Noor, a staff engineer, built the loop everyone now describes: a morning automation that reads overnight CI failures and open issues, drafts fixes in isolated checkouts, has a second agent review them, opens PRs, and leaves a tidy state file saying what's done and what's next. For three weeks it was the best tool on the team — and then it became the subject of three uncomfortable meetings. Finance asked why one weekend's token bill spiked: the loop had spent two days enthusiastically retrying against a broken test environment with nobody watching. Security asked where the loop's credentials lived: a config file on Noor's laptop, holding her personal tokens, running under her identity at 6 a.m. And her director asked the question with no answer at all: four other engineers had copied the pattern, each differently — so how many loops did the org have, what could each touch, and who approved any of it? The loop worked. The runtime was a laptop, and everything wrong traced back to that.

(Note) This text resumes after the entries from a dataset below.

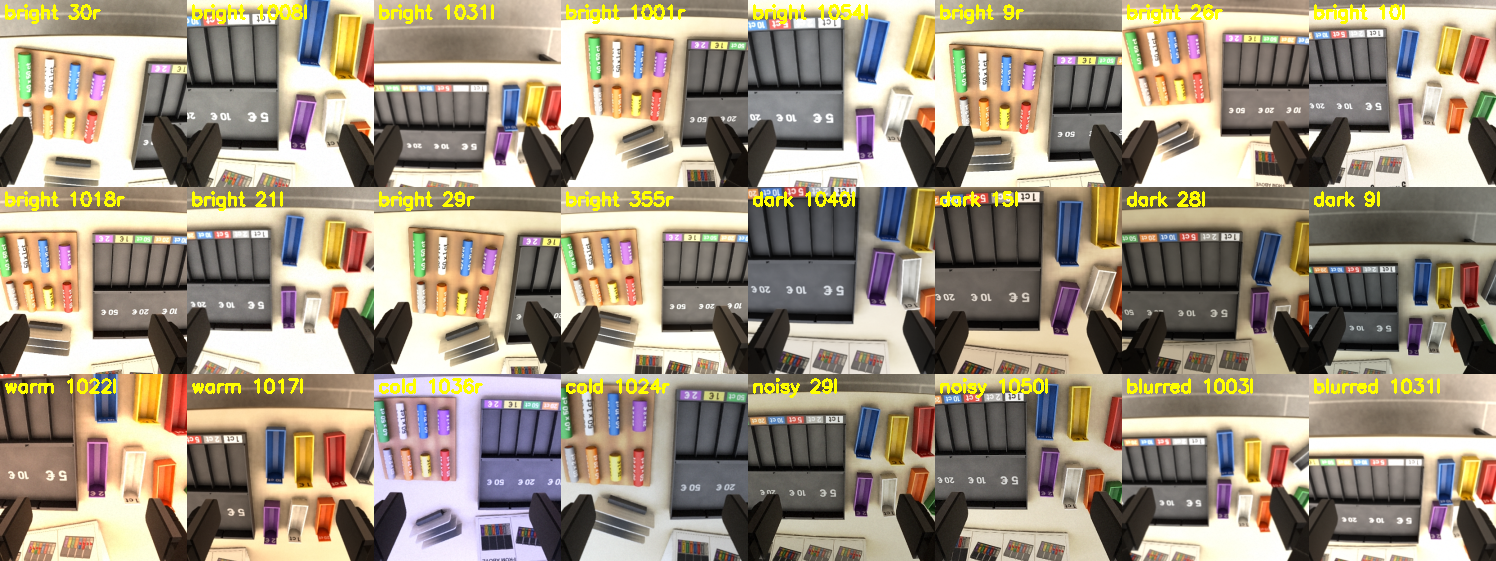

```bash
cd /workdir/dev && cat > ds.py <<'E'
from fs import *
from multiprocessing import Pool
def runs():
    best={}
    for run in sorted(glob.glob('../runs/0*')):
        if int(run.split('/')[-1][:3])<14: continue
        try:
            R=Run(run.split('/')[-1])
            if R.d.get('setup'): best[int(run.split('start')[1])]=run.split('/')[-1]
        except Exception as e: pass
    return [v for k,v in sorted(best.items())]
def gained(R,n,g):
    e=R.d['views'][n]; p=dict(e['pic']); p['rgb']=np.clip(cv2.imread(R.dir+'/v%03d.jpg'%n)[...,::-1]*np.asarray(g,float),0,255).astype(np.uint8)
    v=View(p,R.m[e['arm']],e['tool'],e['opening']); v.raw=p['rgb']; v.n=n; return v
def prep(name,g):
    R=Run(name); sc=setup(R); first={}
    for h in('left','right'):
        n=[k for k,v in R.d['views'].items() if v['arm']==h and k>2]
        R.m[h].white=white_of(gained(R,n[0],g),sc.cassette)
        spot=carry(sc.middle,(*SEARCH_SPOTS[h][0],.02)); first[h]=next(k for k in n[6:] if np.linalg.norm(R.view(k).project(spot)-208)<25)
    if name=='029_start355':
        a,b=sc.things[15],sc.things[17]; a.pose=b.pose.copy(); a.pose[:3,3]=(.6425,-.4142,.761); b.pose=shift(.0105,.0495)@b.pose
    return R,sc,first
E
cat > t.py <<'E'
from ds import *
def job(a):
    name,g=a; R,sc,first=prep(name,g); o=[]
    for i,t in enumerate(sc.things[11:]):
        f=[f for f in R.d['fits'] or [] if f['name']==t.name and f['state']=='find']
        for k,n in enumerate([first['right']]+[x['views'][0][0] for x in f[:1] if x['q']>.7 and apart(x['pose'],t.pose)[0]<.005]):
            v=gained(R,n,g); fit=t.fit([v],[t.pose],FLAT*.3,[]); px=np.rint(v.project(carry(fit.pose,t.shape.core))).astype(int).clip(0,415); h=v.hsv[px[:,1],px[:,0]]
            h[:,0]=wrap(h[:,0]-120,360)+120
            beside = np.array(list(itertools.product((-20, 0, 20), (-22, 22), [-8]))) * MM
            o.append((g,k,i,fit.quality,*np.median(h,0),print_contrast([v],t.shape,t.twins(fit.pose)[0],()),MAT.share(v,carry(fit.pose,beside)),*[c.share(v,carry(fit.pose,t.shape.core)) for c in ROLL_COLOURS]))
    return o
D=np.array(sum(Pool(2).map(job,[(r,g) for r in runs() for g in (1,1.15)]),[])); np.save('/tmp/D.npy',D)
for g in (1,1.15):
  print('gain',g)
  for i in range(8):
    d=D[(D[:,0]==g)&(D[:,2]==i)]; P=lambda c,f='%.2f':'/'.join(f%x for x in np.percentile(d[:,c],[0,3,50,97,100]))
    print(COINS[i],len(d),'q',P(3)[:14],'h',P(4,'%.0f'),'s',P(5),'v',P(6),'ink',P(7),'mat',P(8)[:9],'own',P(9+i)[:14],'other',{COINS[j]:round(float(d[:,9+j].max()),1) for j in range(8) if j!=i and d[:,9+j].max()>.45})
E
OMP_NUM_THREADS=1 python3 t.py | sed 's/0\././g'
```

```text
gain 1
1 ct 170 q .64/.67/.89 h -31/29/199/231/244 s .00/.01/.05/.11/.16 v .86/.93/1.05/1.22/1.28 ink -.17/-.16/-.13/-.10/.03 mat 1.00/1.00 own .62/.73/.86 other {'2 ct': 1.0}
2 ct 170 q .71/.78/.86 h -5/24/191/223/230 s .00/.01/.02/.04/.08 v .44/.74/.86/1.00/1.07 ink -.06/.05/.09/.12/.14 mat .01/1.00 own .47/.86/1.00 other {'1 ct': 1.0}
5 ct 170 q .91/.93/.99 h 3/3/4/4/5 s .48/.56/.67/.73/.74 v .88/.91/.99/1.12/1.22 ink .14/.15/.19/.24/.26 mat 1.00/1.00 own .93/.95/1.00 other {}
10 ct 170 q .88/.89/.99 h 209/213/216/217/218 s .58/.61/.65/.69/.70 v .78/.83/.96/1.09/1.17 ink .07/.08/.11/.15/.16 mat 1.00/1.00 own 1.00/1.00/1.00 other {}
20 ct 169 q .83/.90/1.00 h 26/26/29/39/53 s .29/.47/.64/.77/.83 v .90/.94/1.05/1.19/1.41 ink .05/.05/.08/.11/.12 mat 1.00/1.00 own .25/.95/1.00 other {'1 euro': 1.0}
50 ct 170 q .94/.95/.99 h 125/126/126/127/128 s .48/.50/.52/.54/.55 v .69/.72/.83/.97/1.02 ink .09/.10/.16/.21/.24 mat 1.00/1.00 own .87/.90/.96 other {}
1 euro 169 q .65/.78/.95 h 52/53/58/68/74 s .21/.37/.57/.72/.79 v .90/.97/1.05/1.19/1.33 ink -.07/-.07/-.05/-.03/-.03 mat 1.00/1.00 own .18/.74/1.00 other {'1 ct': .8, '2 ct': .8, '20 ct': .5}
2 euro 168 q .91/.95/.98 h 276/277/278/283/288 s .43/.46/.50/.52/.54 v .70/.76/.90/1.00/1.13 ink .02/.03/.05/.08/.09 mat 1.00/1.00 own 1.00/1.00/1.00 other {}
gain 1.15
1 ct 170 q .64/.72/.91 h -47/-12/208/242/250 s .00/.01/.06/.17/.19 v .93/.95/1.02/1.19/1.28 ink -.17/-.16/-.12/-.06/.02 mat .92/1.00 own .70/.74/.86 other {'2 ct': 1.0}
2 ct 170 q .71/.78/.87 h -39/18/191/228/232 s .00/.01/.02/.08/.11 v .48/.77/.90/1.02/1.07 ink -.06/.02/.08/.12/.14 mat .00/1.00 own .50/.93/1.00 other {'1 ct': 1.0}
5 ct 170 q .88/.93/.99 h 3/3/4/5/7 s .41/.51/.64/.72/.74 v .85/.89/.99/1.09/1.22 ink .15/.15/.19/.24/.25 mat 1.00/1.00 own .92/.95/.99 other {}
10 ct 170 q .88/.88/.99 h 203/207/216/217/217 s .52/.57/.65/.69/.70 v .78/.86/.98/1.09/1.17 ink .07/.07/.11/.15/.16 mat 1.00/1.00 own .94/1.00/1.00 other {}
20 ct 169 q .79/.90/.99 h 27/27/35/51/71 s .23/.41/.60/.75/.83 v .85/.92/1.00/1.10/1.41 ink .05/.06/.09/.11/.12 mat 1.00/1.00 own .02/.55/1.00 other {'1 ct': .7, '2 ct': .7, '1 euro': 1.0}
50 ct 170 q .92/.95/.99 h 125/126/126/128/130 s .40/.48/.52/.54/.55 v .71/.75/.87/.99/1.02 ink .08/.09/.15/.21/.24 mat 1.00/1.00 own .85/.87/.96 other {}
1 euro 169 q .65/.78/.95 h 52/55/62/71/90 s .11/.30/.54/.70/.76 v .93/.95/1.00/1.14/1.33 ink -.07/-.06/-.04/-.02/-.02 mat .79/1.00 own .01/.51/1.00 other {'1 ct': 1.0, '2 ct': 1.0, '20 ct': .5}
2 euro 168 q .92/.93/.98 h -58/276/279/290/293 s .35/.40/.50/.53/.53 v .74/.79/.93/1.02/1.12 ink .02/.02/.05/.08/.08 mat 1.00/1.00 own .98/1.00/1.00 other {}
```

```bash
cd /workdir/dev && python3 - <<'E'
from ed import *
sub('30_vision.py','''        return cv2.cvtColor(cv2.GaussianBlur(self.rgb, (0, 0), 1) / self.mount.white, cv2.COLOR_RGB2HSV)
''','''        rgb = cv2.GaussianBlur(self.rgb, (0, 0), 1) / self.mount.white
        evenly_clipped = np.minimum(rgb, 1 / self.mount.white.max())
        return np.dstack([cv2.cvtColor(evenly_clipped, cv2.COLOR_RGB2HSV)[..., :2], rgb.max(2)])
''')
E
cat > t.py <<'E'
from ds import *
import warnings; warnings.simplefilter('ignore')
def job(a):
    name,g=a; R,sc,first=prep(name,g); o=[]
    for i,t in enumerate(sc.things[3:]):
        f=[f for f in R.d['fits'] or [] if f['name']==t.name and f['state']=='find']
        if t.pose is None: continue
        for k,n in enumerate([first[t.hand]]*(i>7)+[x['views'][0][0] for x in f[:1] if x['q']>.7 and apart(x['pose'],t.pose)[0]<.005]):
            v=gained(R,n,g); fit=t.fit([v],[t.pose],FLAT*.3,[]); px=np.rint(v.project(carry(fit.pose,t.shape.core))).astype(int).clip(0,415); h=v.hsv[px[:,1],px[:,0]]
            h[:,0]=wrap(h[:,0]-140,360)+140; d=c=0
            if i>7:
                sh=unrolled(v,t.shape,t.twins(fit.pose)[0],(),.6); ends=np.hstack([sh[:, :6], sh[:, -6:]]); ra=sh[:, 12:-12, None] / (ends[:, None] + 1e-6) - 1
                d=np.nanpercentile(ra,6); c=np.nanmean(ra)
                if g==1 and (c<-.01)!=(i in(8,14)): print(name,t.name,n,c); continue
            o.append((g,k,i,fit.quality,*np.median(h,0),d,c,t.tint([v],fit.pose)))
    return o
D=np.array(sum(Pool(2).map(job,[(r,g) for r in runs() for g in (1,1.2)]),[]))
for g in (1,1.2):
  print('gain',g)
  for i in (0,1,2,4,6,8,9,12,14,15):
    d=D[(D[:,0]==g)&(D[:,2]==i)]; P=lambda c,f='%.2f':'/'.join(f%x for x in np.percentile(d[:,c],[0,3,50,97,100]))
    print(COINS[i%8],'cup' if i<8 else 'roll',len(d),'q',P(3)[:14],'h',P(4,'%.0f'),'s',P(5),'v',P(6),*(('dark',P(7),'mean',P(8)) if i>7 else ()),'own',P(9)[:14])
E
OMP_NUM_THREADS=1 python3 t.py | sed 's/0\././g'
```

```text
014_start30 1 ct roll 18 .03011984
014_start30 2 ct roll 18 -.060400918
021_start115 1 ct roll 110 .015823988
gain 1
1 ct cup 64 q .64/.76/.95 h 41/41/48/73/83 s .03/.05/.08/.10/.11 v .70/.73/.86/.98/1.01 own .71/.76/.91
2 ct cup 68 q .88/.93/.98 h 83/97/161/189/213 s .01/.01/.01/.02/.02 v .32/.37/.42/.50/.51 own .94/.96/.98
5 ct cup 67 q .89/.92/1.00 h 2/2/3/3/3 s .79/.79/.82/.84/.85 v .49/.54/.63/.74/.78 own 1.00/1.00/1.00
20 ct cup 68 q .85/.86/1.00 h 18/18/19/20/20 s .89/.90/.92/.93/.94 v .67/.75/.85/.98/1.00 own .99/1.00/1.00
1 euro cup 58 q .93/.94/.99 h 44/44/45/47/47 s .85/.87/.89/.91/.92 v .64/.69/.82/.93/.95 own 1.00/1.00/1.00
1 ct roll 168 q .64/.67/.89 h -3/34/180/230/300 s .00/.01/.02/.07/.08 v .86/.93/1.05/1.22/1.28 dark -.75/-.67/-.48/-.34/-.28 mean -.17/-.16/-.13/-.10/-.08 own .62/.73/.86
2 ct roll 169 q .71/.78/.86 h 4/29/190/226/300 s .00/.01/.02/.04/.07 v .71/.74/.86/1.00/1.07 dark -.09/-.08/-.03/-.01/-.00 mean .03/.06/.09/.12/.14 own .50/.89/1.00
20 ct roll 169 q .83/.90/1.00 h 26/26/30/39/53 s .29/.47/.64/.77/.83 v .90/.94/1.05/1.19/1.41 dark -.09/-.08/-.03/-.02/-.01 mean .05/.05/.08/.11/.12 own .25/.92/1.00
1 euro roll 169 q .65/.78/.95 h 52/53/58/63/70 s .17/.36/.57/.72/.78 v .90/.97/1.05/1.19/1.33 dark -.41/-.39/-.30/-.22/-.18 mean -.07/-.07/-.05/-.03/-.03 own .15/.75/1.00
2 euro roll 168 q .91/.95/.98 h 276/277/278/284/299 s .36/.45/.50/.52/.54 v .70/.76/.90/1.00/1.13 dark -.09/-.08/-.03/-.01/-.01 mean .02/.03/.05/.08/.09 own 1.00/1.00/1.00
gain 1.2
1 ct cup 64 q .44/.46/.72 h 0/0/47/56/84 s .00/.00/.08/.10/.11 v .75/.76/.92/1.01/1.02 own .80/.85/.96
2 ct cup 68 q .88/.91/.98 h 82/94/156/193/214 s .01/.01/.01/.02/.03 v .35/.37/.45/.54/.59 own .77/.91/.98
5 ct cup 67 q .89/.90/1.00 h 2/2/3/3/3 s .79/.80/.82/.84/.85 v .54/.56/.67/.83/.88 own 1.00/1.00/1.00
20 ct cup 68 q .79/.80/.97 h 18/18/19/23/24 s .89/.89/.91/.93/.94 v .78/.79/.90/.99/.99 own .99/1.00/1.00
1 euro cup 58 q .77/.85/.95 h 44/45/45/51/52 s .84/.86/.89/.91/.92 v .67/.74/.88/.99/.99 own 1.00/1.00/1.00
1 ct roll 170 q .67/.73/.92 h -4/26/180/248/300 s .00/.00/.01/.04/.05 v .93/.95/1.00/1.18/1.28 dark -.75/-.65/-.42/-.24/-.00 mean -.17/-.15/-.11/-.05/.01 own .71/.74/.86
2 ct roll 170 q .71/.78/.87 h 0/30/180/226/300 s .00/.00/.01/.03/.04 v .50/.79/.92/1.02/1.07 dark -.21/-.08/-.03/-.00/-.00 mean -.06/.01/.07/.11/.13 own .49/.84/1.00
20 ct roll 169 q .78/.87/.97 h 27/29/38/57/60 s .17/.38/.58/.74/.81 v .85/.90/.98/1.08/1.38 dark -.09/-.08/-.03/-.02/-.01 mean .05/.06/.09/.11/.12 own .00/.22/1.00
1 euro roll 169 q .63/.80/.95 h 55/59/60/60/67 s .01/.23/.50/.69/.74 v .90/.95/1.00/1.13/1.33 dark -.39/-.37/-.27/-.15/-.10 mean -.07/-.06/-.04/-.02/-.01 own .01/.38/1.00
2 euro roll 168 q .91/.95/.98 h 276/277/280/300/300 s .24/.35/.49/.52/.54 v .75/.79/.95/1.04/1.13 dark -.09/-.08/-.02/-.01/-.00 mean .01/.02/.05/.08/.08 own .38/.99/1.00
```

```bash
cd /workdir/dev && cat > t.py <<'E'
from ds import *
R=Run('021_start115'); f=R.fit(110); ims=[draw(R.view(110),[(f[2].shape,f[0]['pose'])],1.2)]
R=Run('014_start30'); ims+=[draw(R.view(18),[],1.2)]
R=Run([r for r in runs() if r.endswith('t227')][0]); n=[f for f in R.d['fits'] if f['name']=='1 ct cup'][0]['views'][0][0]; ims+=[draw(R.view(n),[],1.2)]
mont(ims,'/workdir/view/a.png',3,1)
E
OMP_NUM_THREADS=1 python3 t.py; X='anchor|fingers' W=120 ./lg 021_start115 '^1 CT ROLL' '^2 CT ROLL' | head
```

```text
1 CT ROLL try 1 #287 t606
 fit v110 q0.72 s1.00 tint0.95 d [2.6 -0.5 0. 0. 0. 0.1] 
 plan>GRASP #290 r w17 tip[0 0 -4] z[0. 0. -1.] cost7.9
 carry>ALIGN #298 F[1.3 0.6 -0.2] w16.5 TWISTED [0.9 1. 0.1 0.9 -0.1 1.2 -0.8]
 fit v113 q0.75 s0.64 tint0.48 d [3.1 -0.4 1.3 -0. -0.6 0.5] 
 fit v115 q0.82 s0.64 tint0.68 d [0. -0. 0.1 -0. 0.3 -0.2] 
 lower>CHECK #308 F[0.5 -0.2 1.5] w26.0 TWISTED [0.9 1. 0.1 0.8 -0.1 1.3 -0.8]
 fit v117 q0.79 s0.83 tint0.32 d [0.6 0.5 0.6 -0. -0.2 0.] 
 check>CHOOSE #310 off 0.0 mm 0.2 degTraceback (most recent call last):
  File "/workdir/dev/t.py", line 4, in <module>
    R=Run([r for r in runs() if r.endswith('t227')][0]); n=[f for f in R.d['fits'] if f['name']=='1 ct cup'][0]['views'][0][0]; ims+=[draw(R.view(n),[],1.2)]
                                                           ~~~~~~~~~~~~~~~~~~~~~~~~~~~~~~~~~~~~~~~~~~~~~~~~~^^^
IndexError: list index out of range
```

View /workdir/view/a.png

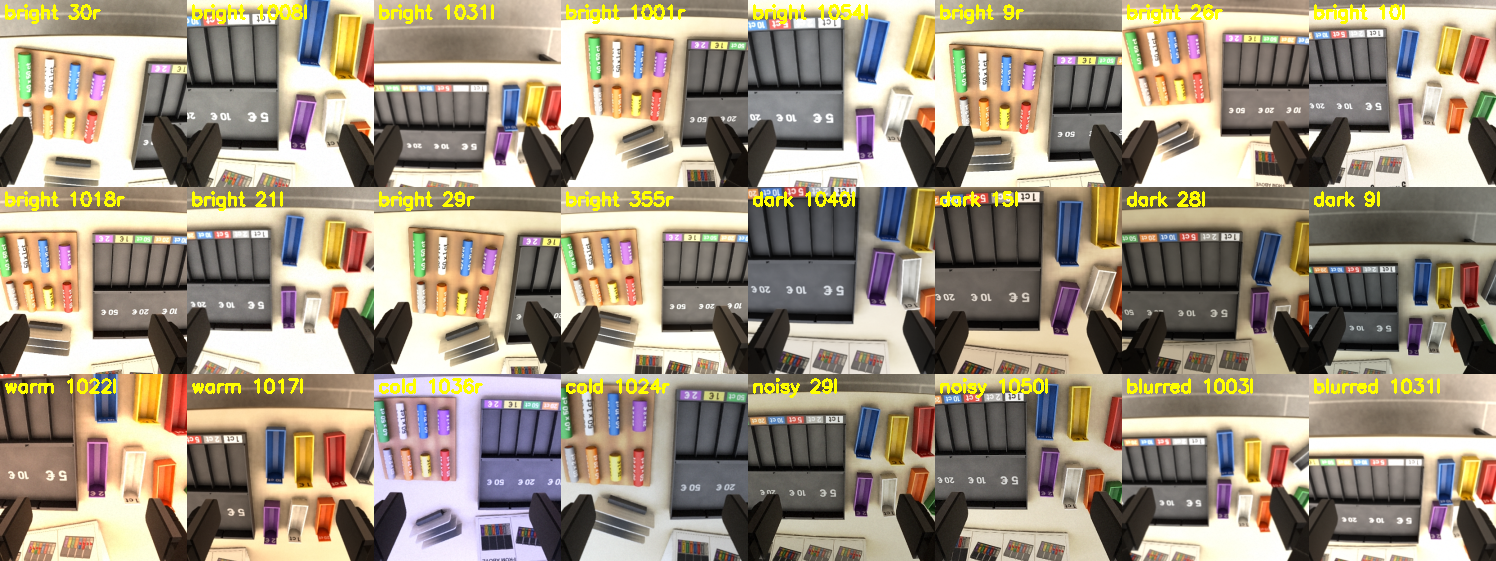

This post takes loop engineering seriously on its own terms — what it is, why it's genuinely the next layer of the discipline, where its sharp edges are — and then does the mapping Noor's director was implicitly asking for: each primitive of the loop, translated from laptop convention to governed infrastructure. The vocabulary follows Osmani's essay and the surrounding discussion; the enterprise half follows TrueFoundry's Agent Harness documentation. The honest summary of the gap is one sentence: loops are a runtime problem wearing a workflow costume.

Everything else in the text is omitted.